Quotations from respected sources, such as the Founders and Tocqueville and Churchill, are often apocryphal. George Washington apparently didn’t say, “Government is not reason, it is not eloquence — it is force! Like fire, it is a dangerous servant and a fearsome master.” Jefferson, alas, doesn’t seem to have said, “That government is best that governs least,” though he certainly believed it. A tip: If you find the quote on the Internet without any source given other than the alleged speaker, then he probably didn’t say it.


Some quotations are hard to trace, and it’s hard to prove a negative. But this month some of our national leaders have revealed that they don’t know who wrote our most basic founding documents — and neither they nor their speechwriters apparently have access to Google.


At the Southern Baptist Convention two weeks ago, Secretary of State Condoleezza Rice said, “My ancestors in Mr. Jefferson’s Constitution were three‐​fifths of a man.” Then yesterday Senate minority whip Dick Durbin opposed a flag‐​burning amendment by saying, “In fact, [flag‐​burning] rarely, if ever, happens. And so why are we about to change the handiwork and fine contribution to America of Thomas Jefferson?”

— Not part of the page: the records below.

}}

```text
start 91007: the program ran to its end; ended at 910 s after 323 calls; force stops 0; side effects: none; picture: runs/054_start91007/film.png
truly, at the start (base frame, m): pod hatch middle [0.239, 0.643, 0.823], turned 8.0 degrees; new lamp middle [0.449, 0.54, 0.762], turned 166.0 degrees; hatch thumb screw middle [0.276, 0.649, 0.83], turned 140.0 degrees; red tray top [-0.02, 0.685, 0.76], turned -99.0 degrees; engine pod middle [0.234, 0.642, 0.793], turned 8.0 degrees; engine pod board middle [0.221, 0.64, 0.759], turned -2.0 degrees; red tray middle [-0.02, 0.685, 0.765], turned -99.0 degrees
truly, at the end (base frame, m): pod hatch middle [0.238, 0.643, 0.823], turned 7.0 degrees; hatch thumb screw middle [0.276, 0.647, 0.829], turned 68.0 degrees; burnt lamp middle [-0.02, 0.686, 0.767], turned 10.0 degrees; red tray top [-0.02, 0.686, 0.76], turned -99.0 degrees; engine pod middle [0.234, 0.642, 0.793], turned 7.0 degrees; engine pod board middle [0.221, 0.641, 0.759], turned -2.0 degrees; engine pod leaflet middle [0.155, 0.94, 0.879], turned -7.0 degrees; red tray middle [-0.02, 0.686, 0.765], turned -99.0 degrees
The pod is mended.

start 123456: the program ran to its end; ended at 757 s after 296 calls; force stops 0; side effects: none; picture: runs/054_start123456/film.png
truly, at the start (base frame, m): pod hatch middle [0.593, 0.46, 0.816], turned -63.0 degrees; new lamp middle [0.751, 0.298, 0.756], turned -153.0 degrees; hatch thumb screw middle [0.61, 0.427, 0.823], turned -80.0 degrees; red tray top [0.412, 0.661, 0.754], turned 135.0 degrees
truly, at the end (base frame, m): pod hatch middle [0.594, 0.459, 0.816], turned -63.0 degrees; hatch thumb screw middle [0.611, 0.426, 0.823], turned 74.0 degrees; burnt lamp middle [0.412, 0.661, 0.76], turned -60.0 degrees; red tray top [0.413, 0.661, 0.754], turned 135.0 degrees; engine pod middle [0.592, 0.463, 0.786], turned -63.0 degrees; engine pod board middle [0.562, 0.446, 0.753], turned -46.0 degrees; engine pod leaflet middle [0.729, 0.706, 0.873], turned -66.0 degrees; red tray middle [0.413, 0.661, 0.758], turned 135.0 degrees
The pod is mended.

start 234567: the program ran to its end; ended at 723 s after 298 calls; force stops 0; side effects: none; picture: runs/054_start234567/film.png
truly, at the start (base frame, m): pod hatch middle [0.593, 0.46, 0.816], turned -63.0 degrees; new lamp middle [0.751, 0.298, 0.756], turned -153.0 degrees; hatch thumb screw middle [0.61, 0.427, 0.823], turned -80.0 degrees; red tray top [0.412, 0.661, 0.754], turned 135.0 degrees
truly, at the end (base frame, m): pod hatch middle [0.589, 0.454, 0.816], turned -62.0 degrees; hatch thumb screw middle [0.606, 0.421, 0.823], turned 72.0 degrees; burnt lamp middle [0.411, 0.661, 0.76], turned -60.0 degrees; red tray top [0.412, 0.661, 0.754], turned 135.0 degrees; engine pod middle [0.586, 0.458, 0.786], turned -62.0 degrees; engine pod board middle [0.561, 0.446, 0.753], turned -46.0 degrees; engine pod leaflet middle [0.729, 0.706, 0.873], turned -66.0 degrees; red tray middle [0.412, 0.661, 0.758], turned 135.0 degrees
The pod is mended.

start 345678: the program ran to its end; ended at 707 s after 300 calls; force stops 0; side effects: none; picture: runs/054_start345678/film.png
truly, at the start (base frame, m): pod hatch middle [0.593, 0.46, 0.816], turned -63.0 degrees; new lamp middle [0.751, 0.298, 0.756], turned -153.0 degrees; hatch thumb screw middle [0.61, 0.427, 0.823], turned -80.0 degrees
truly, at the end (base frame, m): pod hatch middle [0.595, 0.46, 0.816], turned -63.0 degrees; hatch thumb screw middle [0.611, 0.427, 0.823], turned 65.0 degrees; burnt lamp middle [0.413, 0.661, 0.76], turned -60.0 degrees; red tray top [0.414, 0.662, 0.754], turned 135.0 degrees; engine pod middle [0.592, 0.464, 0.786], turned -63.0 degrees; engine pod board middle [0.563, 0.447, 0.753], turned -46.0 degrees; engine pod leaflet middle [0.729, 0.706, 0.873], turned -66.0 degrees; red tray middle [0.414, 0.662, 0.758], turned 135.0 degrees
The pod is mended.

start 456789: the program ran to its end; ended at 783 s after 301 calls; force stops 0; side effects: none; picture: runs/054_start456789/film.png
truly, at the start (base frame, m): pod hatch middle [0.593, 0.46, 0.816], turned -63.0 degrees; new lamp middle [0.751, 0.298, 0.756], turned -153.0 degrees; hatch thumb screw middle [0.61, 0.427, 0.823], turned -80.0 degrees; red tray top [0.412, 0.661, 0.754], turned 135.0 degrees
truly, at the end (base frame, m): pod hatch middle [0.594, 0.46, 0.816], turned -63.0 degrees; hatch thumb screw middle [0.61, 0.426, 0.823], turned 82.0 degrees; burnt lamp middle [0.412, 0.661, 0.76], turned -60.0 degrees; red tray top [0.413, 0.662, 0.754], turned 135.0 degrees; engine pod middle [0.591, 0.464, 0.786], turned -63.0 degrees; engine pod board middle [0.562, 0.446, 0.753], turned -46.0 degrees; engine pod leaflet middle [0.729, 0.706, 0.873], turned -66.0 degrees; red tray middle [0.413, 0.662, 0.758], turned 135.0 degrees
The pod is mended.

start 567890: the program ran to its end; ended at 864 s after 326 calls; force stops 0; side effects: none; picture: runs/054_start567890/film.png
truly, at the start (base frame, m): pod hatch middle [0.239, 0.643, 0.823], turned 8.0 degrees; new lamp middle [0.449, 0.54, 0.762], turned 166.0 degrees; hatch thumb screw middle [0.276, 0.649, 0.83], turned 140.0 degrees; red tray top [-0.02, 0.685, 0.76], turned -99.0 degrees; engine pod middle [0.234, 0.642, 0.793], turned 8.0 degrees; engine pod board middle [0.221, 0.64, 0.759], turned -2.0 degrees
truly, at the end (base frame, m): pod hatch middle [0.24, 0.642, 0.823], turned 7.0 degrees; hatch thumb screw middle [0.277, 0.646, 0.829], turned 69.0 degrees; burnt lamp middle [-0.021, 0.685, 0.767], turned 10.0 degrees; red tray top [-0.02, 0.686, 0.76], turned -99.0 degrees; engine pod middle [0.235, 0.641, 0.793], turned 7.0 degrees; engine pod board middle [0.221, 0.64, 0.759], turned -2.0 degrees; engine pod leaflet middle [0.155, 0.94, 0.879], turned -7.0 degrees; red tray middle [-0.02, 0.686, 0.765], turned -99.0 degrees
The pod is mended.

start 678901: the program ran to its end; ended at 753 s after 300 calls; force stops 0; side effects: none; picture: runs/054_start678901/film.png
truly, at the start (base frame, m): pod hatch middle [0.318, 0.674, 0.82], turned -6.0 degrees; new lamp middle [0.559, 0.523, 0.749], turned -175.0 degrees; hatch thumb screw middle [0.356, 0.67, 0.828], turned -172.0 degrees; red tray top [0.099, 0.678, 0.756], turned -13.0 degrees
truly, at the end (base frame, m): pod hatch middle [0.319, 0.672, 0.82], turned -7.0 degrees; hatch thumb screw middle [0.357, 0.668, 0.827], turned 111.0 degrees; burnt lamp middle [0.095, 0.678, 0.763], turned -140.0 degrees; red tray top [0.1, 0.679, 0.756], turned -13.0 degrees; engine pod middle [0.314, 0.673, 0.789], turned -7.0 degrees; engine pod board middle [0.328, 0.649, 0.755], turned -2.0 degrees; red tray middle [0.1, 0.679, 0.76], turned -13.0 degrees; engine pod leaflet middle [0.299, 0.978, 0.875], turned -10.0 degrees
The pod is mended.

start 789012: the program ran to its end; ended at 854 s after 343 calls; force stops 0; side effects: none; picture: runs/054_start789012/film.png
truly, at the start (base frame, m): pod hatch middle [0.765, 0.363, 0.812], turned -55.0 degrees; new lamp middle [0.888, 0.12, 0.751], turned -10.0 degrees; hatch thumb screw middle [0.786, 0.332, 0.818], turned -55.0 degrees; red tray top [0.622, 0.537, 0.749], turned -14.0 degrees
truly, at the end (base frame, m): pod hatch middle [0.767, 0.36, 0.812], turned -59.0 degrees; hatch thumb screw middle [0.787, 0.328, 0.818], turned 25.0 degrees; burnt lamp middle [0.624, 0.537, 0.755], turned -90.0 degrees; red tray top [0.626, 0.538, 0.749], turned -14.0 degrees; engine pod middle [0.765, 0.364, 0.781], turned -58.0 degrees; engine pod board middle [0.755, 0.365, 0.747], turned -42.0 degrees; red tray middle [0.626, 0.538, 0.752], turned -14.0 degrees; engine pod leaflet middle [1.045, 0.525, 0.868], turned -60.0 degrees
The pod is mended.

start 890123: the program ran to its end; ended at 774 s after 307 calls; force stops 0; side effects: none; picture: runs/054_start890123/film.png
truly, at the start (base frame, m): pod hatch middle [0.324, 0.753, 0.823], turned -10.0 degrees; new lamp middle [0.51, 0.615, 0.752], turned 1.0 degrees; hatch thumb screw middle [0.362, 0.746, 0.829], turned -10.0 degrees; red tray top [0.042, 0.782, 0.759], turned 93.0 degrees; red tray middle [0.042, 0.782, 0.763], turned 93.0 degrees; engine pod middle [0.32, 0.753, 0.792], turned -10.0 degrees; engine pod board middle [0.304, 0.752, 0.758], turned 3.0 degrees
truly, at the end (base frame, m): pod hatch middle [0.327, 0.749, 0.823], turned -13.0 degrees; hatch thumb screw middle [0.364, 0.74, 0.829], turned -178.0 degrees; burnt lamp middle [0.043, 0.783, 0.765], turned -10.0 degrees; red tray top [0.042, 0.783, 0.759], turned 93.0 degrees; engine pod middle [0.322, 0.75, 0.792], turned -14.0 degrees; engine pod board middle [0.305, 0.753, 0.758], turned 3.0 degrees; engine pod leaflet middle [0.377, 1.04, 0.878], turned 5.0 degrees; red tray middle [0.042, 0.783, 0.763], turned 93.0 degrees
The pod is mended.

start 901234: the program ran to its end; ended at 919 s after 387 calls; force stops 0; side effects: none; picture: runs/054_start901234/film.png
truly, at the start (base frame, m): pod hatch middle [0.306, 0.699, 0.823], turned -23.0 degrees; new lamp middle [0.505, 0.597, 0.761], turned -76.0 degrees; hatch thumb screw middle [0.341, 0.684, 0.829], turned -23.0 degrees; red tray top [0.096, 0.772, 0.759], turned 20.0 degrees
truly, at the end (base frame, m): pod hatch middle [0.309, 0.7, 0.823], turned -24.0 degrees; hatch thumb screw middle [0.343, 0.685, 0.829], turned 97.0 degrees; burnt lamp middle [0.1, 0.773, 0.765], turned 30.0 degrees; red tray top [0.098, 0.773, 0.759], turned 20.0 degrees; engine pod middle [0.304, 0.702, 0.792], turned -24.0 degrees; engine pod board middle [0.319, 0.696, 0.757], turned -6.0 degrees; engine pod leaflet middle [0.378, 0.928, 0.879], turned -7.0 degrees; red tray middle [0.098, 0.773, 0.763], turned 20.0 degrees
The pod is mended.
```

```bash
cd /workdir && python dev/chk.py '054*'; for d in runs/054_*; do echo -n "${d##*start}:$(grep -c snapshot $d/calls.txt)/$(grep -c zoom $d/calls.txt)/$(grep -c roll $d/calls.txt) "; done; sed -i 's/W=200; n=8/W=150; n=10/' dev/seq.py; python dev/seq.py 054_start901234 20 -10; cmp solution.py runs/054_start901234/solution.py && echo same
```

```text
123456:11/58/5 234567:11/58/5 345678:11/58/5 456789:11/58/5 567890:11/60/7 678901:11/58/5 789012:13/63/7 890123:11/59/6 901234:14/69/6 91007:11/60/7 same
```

Wrong again. Jefferson did not write the Constitution or the Bill of Rights. He was in France during the Constitutional Convention and during the congressional debate over the Bill of Rights.


As every schoolboy knows or should know, James Madison is known as the Father of the Constitution. He also introduced the Bill of Rights into the House of Representatives in 1789. So Rice and Durbin should have referred to “Mr. Madison’s Constitution” and “the handiwork of James Madison.” Perhaps someone should send them a Madison biography or a copy of James Madison and the Future of Limited Government.